Voice AI Lego: the importance of modularity 1024 768 Ben McCulloch

Why a modular approach to voice AI technology selection gives you ultimate flexibility, according to Shawn Edmunds, CRO, Lumenvox.

Let’s say you’re planning to create your first voice AI solution in-house, with your own team.

Do you build every component yourself, from the ground-up? The ASR, the NLU, the dialogue management, the integrations, the TTS? Unless you’re Deutsche Telekom, and have a clear reason and resources to do it, then that’s the best way to burn time and money.

All of this stuff has already been built for you. You just need to stitch it together. Chances are, you’ll go looking for partners to provide the capabilities you can’t or won’t make yourself.

But how do you choose? And what happens when you reach the limits of your chosen technology or you develop new requirements that render it not fit for purpose anymore? Perhaps you select Dialogflow as your NLU. Then what if you outgrow Dialogflow in 3 years – how hard will it be to swap your NLU? What if Dialogflow doesn’t perform so well for certain use cases or on certain channels?

Shawn Edmunds, CRO of LumenVox, says: “You need to pick a partner that scales with you, have the ability to select modules that meet your needs, and be able to swap them when your needs change.”

And it’s not just for companies dipping their toes into voice for the first time…

Shawn says:

“Make it simple, make it cost effective, future proof it, and most important – it needs to scale”

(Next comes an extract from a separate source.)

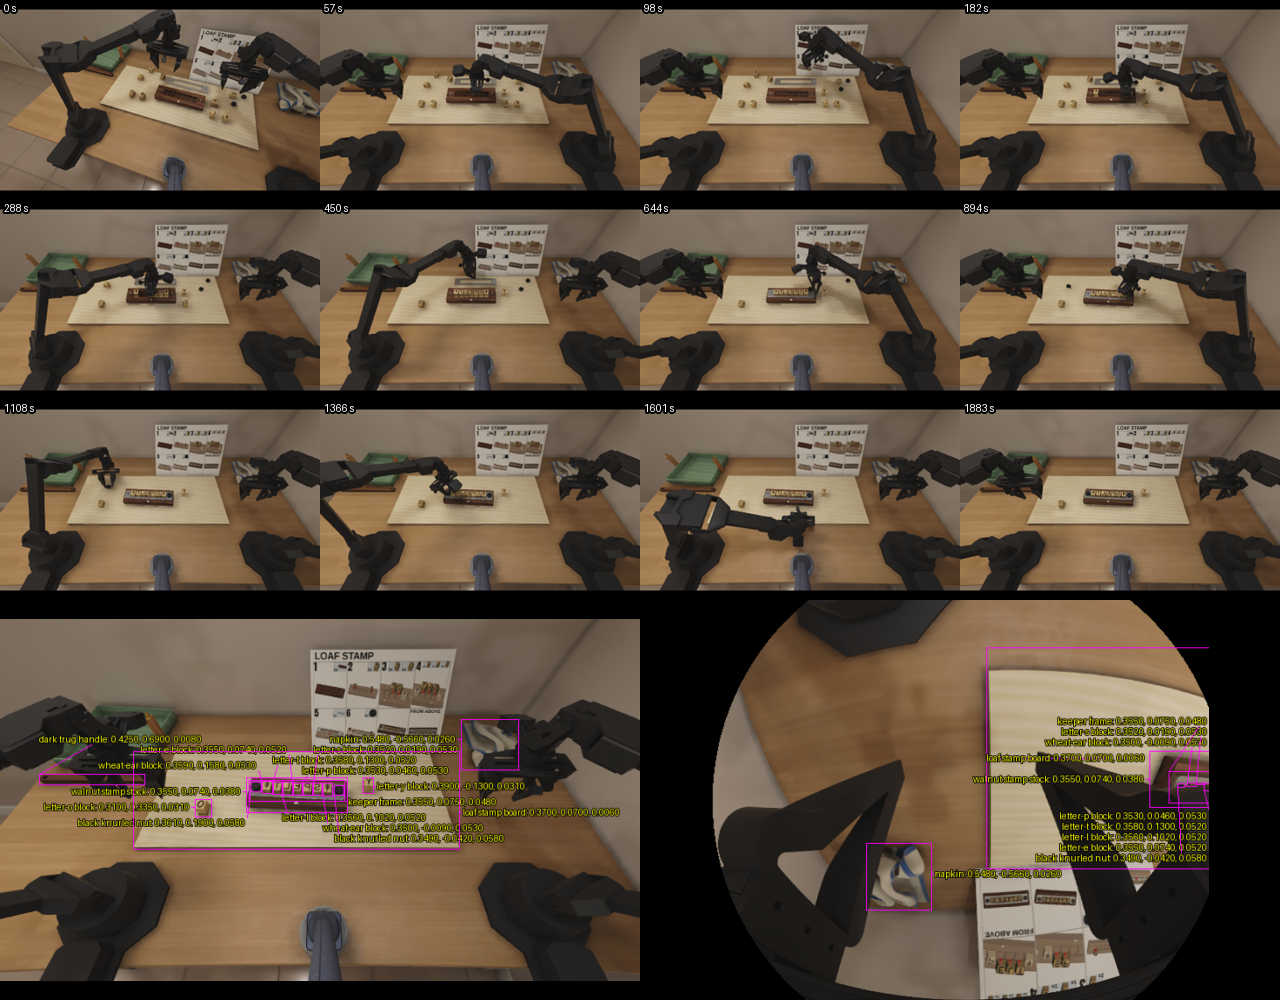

So how does that work? The modular approach

It’s all about modules. You build your voice solution in-house using the best modules that fit your needs; perhaps you need an ASR that can be trained for your use case, or you need to support multiple languages, or distribute into another channel, or any other specific need. You just select the best modules for the job and stitch them together.

Even if you already have existing voice AI capabilities, perhaps you want to change your voice biometric tool. Shawn says it’s all about being malleable – you need to be able to swap components when you need to.

With a modular approach, you have full control over everything, but you don’t have to build everything. You can avoid vendor lock-in and change your architecture as your needs change. You still own and control the full experience.

And nobody may ever know your solution was built with third party components. To the end user, they don’t even care, it just works.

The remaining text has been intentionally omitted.